U.S. home sales have been dramatically affected, so according to Rick Sharga, a RealtyTrac senior vice president, “these (properties) are going to come to market, but very slowly because nobody wants to overwhelm a soft buyer’s market with too much distressed inventory for fear of what it would do for house prices,” reports AP.

August marks the ninth consecutive increase of homes lost to foreclosure on an annual basis. The last previous high was in May.

At least 2.3 million homes have been repossessed by lenders since the recession began in December 2007, according to RealtyTrac. The firm forecasts that more than 1 million American households are likely to lose their homes to foreclosure in 2010.

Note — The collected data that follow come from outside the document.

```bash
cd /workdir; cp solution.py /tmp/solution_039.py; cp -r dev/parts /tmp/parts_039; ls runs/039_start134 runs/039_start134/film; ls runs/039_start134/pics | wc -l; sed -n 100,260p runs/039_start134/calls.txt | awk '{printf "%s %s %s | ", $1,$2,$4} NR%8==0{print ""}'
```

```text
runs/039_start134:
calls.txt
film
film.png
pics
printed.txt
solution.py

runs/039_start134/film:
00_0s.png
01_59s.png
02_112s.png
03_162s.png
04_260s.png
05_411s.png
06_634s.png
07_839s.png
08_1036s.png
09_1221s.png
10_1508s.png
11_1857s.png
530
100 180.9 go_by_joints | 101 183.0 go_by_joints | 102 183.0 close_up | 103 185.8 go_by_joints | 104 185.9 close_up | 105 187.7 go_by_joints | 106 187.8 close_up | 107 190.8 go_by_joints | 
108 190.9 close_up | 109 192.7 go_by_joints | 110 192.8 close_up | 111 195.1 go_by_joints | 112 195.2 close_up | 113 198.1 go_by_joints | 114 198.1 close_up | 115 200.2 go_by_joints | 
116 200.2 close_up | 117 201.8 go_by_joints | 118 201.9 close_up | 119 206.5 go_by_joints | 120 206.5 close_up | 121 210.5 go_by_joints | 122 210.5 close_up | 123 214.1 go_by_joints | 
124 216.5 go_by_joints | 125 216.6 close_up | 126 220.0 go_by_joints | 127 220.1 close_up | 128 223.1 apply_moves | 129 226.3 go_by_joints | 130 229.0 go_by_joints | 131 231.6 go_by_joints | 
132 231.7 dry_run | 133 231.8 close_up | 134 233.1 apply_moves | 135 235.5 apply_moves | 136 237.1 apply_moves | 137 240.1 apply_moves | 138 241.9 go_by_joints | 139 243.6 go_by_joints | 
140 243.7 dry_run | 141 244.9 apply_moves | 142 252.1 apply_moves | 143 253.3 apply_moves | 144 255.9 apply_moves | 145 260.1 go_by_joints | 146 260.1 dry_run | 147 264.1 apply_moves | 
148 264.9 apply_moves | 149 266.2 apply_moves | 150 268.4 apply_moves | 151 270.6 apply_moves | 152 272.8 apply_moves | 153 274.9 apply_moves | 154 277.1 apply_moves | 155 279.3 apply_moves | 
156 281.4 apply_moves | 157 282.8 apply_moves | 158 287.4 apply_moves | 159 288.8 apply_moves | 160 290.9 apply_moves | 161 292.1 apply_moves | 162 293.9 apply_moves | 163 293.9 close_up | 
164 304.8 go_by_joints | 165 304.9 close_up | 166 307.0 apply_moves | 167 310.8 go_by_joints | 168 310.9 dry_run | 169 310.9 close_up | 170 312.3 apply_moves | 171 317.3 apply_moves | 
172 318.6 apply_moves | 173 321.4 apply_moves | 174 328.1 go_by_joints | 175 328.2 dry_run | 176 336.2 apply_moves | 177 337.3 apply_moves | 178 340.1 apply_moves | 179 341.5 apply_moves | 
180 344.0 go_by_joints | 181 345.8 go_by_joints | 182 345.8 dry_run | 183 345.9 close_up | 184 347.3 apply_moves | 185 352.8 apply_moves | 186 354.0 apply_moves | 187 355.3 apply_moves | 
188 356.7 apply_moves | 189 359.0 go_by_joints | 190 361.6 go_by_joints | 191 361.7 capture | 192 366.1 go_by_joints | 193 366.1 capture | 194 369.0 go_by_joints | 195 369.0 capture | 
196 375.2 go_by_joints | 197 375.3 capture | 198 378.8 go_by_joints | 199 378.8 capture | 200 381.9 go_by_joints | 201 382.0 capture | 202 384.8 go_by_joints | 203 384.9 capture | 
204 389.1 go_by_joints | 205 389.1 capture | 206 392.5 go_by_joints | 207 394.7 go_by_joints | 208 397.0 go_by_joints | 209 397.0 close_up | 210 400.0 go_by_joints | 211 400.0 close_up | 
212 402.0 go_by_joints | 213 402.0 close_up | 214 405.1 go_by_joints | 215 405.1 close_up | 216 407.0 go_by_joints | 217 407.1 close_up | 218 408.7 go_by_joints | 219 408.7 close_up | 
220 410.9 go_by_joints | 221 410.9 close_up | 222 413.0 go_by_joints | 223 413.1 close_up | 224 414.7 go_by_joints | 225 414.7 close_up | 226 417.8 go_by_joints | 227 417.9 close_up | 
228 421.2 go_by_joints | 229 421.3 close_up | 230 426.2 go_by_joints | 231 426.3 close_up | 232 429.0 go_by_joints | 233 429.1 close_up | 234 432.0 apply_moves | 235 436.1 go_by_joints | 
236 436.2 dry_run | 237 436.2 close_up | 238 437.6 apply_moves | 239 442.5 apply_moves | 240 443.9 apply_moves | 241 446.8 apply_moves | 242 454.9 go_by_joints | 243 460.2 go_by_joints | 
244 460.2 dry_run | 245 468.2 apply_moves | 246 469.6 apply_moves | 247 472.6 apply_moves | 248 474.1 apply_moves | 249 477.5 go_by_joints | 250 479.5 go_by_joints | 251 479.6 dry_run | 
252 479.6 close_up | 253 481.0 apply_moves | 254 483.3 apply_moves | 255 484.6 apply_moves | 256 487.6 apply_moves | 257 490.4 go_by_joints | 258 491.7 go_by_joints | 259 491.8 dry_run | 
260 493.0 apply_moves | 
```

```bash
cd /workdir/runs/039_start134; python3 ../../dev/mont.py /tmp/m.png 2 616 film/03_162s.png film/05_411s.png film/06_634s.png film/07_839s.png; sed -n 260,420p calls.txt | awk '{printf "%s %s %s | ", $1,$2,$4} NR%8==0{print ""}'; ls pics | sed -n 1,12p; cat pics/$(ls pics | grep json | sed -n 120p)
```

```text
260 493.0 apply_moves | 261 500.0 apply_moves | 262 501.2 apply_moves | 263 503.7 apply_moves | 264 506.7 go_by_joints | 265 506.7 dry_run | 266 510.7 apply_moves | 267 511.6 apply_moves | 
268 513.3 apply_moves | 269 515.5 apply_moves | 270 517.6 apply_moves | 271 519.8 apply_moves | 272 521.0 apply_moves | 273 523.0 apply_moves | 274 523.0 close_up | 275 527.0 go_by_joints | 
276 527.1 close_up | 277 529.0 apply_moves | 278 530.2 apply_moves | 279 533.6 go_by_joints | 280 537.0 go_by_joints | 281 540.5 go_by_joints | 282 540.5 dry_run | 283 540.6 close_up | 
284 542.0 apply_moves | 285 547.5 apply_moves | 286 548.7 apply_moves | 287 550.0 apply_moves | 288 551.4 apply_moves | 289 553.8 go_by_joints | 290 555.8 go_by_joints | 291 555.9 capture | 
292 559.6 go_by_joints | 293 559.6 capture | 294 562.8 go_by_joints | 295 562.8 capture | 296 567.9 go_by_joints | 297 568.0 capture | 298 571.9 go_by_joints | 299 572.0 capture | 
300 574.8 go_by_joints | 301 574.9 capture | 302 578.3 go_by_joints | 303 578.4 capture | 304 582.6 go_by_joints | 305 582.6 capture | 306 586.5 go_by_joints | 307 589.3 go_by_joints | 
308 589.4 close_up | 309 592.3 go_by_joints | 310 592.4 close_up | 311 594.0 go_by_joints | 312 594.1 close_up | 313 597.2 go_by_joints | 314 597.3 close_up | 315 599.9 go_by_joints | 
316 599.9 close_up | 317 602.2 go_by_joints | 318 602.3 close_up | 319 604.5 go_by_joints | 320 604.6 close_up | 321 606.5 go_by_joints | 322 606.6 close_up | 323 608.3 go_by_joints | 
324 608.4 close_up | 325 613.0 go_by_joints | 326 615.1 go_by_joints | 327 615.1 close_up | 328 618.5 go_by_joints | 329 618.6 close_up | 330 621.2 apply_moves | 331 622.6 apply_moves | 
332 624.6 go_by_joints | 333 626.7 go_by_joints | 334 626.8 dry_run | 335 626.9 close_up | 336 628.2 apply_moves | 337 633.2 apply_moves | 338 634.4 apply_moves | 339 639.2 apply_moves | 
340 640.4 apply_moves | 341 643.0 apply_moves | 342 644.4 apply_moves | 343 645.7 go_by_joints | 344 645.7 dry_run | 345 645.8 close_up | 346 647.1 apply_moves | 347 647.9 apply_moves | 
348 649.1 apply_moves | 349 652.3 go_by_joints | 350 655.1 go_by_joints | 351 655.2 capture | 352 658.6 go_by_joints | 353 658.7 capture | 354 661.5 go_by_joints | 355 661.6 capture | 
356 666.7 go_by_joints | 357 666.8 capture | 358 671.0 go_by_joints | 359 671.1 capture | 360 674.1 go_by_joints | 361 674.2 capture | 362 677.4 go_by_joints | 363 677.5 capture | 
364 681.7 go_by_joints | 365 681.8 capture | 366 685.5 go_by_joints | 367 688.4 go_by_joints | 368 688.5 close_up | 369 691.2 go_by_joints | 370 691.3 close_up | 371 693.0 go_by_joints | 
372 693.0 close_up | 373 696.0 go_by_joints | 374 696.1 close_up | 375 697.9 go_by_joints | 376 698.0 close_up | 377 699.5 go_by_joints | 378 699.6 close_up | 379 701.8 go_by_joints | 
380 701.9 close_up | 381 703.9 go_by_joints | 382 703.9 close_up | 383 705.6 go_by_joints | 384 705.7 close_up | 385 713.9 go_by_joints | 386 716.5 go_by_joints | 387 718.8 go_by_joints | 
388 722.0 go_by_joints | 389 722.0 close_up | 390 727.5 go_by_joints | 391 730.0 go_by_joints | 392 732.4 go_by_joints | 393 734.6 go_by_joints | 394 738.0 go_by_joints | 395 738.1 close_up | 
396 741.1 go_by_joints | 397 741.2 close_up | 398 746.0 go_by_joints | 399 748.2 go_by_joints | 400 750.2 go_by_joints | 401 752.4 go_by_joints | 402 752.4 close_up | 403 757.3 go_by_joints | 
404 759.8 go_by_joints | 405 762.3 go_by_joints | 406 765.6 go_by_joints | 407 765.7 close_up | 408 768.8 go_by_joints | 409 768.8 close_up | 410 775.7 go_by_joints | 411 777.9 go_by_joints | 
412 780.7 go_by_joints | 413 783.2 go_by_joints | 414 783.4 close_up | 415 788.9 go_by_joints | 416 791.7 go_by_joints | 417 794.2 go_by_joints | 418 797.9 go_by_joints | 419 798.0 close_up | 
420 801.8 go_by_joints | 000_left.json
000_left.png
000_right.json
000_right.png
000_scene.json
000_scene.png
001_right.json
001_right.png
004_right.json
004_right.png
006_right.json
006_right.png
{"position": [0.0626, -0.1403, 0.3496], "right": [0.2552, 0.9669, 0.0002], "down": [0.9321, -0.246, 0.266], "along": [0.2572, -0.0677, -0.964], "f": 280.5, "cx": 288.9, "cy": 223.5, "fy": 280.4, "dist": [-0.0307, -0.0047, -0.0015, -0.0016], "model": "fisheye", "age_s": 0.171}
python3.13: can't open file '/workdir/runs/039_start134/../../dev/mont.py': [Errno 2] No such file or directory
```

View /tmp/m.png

“We’re on track for a record year for homes in foreclosure and repossessions,” said Sharga, in a telephone interview with Bloomberg. “There is no improvement in the underlying economic conditions.”

According to Mark Zandi, chief economist of Moody’s Analytics in West Chester, Pa., around 2 million houses will be seized by lenders through 2011. Home sales this year will be 7 percent below the 2009 total, Fannie Mae, the largest U.S. mortgage finance company, said in a report dated Sept. 6.

Although the Obama administration hoped to curb the mortgage crises, almost half of the 1.3 million homeowners who enrolled in the Obama administration’s mortgage-relief program abandoned the initiative.

The program, called Making Homes Affordable, has managed to offer assistance to around 422,000 homeowners since March 2009.

The socio-economic impact of home repossession is also being reported by ComPsych, which has tracked employee assistance calls since 1984. The company, which provides employee assistance programs to 13,000 organizations with 33 million workers worldwide, announced that housing problems have for the first time replaced child care as the No. 1 subject of employee assistance calls.

Of more than 25,000 calls from January to June 2010, 41 percent were related to moving. Of those, 77 percent sought help finding an apartment, and two-thirds of those seeking apartments said it was “foreclosure related.”

“People are calling us at the point where they don’t have alternatives,” says ComPsych CEO Richard Chaifetz. “We have sent people with no money to shelters. Their credit is terrible, and we have to buy them time. We’ve gotten calls from people that have been thrown out on the street, and that’s when they call.”